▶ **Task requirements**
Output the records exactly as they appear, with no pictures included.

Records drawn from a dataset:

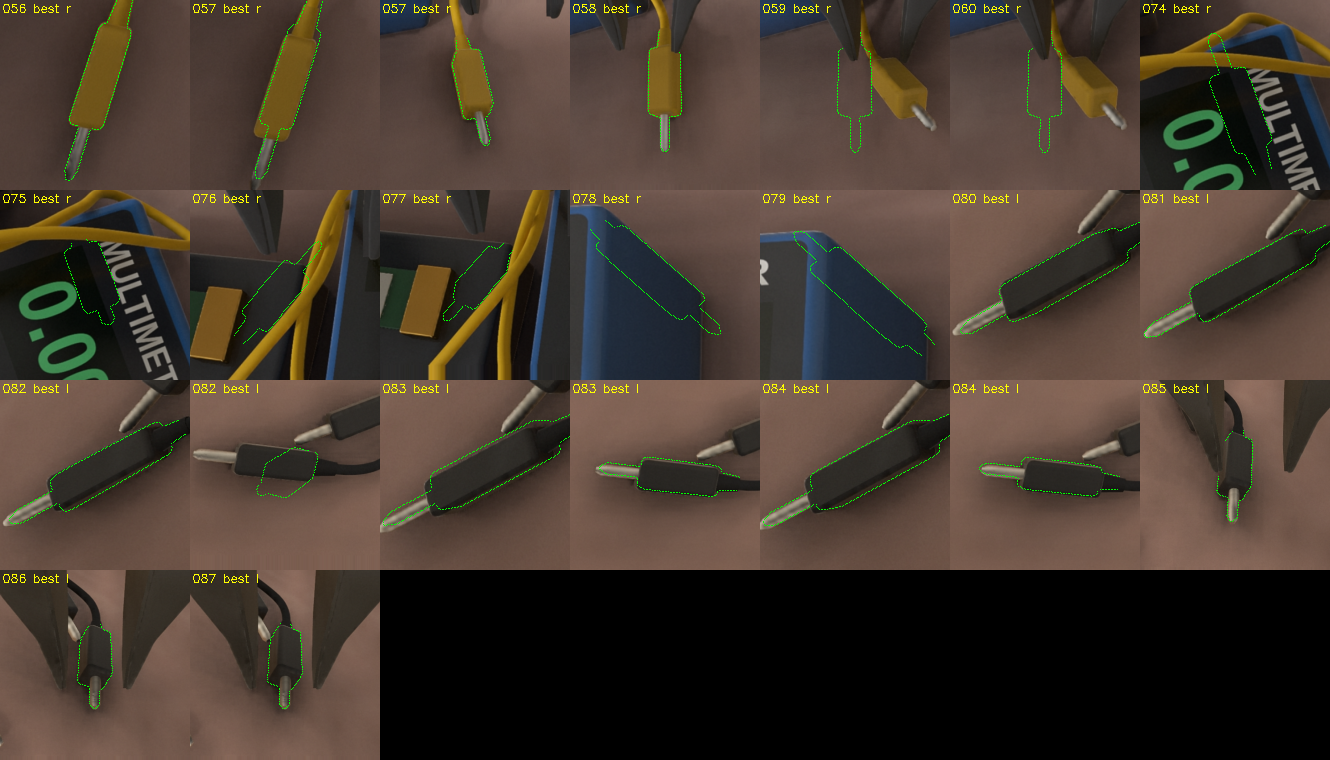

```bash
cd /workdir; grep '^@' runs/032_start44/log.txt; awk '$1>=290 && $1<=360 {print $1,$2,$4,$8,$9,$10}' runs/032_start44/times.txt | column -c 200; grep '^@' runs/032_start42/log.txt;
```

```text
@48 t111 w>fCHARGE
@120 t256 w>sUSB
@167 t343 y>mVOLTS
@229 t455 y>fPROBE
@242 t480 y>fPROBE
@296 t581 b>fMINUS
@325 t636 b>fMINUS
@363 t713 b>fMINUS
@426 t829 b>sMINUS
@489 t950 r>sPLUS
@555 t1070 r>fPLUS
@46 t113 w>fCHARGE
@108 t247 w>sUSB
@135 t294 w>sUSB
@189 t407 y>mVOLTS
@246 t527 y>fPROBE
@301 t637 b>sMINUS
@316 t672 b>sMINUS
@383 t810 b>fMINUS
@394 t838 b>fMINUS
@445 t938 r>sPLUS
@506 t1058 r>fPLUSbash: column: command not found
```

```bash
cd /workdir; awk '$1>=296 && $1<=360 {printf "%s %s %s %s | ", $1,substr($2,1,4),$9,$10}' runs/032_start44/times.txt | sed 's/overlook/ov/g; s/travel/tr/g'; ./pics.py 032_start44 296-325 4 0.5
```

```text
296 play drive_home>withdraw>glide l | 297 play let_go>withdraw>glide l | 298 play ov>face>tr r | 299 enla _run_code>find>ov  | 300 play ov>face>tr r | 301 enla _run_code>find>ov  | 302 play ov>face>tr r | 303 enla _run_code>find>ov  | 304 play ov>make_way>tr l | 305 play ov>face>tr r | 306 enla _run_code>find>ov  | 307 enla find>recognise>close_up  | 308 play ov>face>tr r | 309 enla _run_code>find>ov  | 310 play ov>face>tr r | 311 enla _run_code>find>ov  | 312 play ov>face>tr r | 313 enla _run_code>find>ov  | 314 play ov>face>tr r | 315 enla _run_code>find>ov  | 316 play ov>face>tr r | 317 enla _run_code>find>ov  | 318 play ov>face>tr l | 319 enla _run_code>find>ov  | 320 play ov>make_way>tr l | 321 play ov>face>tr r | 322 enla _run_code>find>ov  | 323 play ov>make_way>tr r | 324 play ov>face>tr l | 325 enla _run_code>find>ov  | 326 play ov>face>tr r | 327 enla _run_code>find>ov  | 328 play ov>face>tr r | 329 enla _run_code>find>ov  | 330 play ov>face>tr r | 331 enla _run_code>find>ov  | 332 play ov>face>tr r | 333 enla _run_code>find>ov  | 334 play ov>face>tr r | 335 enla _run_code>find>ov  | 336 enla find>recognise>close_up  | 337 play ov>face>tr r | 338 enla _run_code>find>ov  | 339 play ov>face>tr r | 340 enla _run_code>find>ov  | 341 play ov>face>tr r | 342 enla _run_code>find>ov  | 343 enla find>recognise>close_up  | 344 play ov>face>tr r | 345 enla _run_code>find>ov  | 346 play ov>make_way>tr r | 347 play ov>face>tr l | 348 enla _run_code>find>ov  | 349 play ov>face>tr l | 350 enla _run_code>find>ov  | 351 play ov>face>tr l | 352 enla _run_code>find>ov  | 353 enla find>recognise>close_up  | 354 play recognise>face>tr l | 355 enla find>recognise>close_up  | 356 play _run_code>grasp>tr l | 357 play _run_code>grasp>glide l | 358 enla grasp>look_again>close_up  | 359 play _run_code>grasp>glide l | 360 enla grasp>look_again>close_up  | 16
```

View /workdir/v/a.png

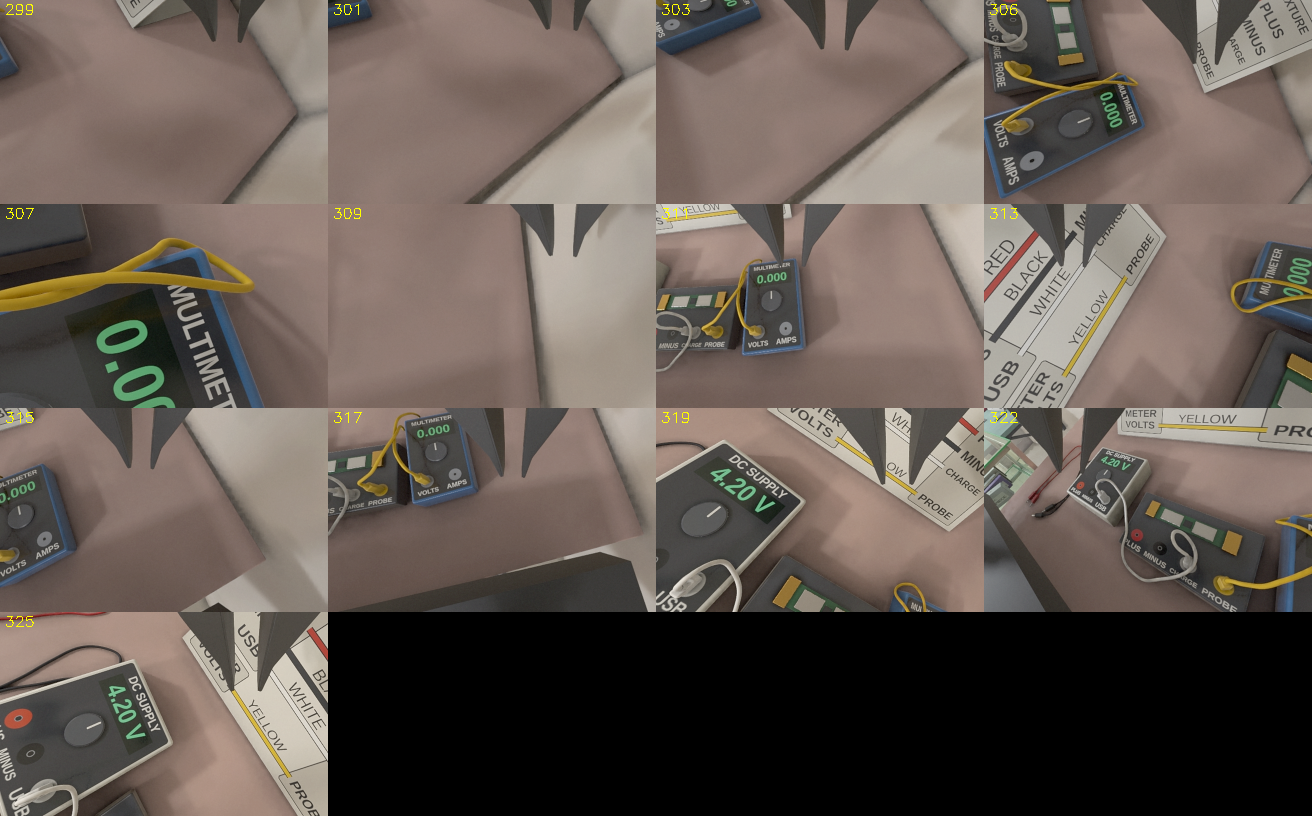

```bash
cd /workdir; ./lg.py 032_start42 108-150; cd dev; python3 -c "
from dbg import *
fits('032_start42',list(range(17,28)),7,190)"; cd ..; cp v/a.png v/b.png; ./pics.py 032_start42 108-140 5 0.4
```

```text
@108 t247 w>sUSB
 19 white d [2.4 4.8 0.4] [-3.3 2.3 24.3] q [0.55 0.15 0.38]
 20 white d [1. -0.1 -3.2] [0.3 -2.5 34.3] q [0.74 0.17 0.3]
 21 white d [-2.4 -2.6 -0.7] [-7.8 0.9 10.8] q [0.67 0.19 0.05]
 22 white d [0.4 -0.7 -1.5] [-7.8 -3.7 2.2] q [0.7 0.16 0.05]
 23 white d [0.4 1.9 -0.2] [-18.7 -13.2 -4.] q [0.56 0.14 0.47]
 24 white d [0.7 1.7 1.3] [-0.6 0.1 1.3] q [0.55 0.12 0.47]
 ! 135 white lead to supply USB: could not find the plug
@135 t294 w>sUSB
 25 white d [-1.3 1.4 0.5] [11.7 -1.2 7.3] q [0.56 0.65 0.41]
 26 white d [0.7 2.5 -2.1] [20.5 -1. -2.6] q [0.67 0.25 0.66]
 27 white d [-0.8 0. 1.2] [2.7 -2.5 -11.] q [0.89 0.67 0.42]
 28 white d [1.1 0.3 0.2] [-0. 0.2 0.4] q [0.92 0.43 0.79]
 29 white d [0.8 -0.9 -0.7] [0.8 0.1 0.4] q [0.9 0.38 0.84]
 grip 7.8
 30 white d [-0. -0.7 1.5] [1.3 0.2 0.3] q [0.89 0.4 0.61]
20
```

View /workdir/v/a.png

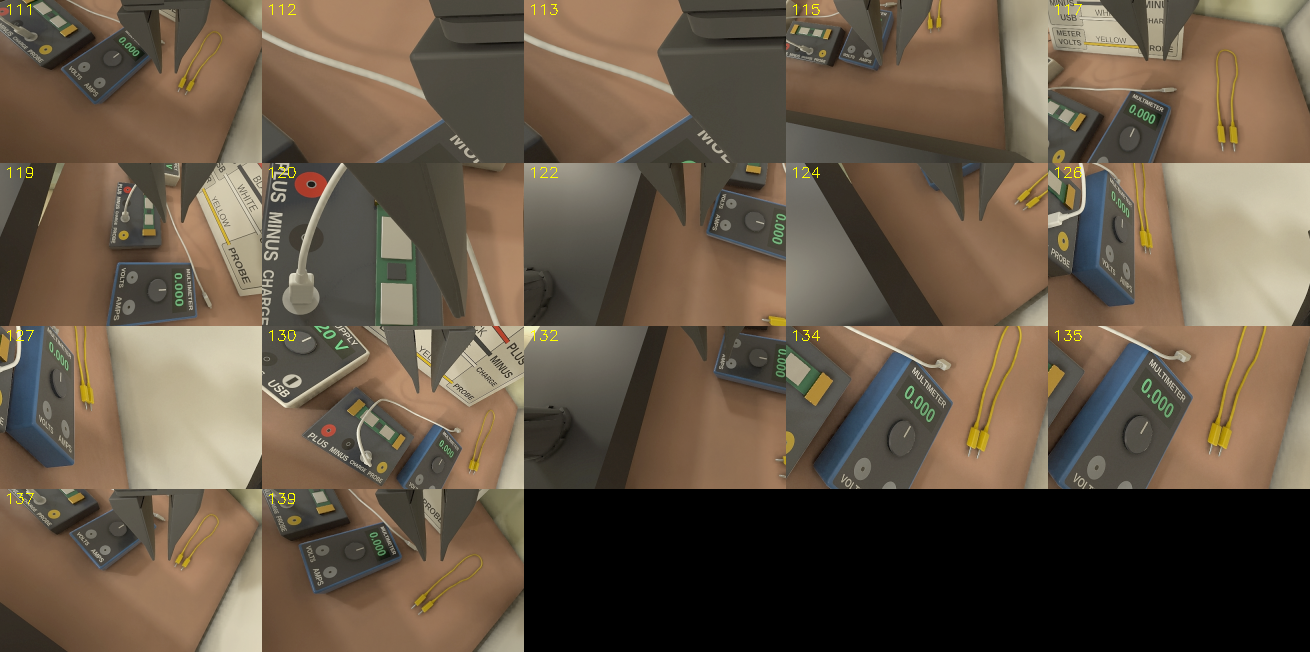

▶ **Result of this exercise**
```bash
cd /workdir; grep '^@' runs/032_start44/log.txt; awk '$1>=290 && $1<=360 {print $1,$2,$4,$8,$9,$10}' runs/032_start44/times.txt | column -c 200; grep '^@' runs/032_start42/log.txt;
```

```text
@48 t111 w>fCHARGE
@120 t256 w>sUSB
@167 t343 y>mVOLTS
@229 t455 y>fPROBE
@242 t480 y>fPROBE
@296 t581 b>fMINUS
@325 t636 b>fMINUS
@363 t713 b>fMINUS
@426 t829 b>sMINUS
@489 t950 r>sPLUS
@555 t1070 r>fPLUS
@46 t113 w>fCHARGE
@108 t247 w>sUSB
@135 t294 w>sUSB
@189 t407 y>mVOLTS
@246 t527 y>fPROBE
@301 t637 b>sMINUS
@316 t672 b>sMINUS
@383 t810 b>fMINUS
@394 t838 b>fMINUS
@445 t938 r>sPLUS
@506 t1058 r>fPLUSbash: column: command not found
```

```bash
cd /workdir; awk '$1>=296 && $1<=360 {printf "%s %s %s %s | ", $1,substr($2,1,4),$9,$10}' runs/032_start44/times.txt | sed 's/overlook/ov/g; s/travel/tr/g'; ./pics.py 032_start44 296-325 4 0.5
```

```text
296 play drive_home>withdraw>glide l | 297 play let_go>withdraw>glide l | 298 play ov>face>tr r | 299 enla _run_code>find>ov  | 300 play ov>face>tr r | 301 enla _run_code>find>ov  | 302 play ov>face>tr r | 303 enla _run_code>find>ov  | 304 play ov>make_way>tr l | 305 play ov>face>tr r | 306 enla _run_code>find>ov  | 307 enla find>recognise>close_up  | 308 play ov>face>tr r | 309 enla _run_code>find>ov  | 310 play ov>face>tr r | 311 enla _run_code>find>ov  | 312 play ov>face>tr r | 313 enla _run_code>find>ov  | 314 play ov>face>tr r | 315 enla _run_code>find>ov  | 316 play ov>face>tr r | 317 enla _run_code>find>ov  | 318 play ov>face>tr l | 319 enla _run_code>find>ov  | 320 play ov>make_way>tr l | 321 play ov>face>tr r | 322 enla _run_code>find>ov  | 323 play ov>make_way>tr r | 324 play ov>face>tr l | 325 enla _run_code>find>ov  | 326 play ov>face>tr r | 327 enla _run_code>find>ov  | 328 play ov>face>tr r | 329 enla _run_code>find>ov  | 330 play ov>face>tr r | 331 enla _run_code>find>ov  | 332 play ov>face>tr r | 333 enla _run_code>find>ov  | 334 play ov>face>tr r | 335 enla _run_code>find>ov  | 336 enla find>recognise>close_up  | 337 play ov>face>tr r | 338 enla _run_code>find>ov  | 339 play ov>face>tr r | 340 enla _run_code>find>ov  | 341 play ov>face>tr r | 342 enla _run_code>find>ov  | 343 enla find>recognise>close_up  | 344 play ov>face>tr r | 345 enla _run_code>find>ov  | 346 play ov>make_way>tr r | 347 play ov>face>tr l | 348 enla _run_code>find>ov  | 349 play ov>face>tr l | 350 enla _run_code>find>ov  | 351 play ov>face>tr l | 352 enla _run_code>find>ov  | 353 enla find>recognise>close_up  | 354 play recognise>face>tr l | 355 enla find>recognise>close_up  | 356 play _run_code>grasp>tr l | 357 play _run_code>grasp>glide l | 358 enla grasp>look_again>close_up  | 359 play _run_code>grasp>glide l | 360 enla grasp>look_again>close_up  | 16
```

View /workdir/v/a.png


```bash
cd /workdir; ./lg.py 032_start42 108-150; cd dev; python3 -c "
from dbg import *
fits('032_start42',list(range(17,28)),7,190)"; cd ..; cp v/a.png v/b.png; ./pics.py 032_start42 108-140 5 0.4
```

```text
@108 t247 w>sUSB
 19 white d [2.4 4.8 0.4] [-3.3 2.3 24.3] q [0.55 0.15 0.38]
 20 white d [1. -0.1 -3.2] [0.3 -2.5 34.3] q [0.74 0.17 0.3]
 21 white d [-2.4 -2.6 -0.7] [-7.8 0.9 10.8] q [0.67 0.19 0.05]
 22 white d [0.4 -0.7 -1.5] [-7.8 -3.7 2.2] q [0.7 0.16 0.05]
 23 white d [0.4 1.9 -0.2] [-18.7 -13.2 -4.] q [0.56 0.14 0.47]
 24 white d [0.7 1.7 1.3] [-0.6 0.1 1.3] q [0.55 0.12 0.47]
 ! 135 white lead to supply USB: could not find the plug
@135 t294 w>sUSB
 25 white d [-1.3 1.4 0.5] [11.7 -1.2 7.3] q [0.56 0.65 0.41]
 26 white d [0.7 2.5 -2.1] [20.5 -1. -2.6] q [0.67 0.25 0.66]
 27 white d [-0.8 0. 1.2] [2.7 -2.5 -11.] q [0.89 0.67 0.42]
 28 white d [1.1 0.3 0.2] [-0. 0.2 0.4] q [0.92 0.43 0.79]
 29 white d [0.8 -0.9 -0.7] [0.8 0.1 0.4] q [0.9 0.38 0.84]
 grip 7.8
 30 white d [-0. -0.7 1.5] [1.3 0.2 0.3] q [0.89 0.4 0.61]
20
```

View /workdir/v/a.png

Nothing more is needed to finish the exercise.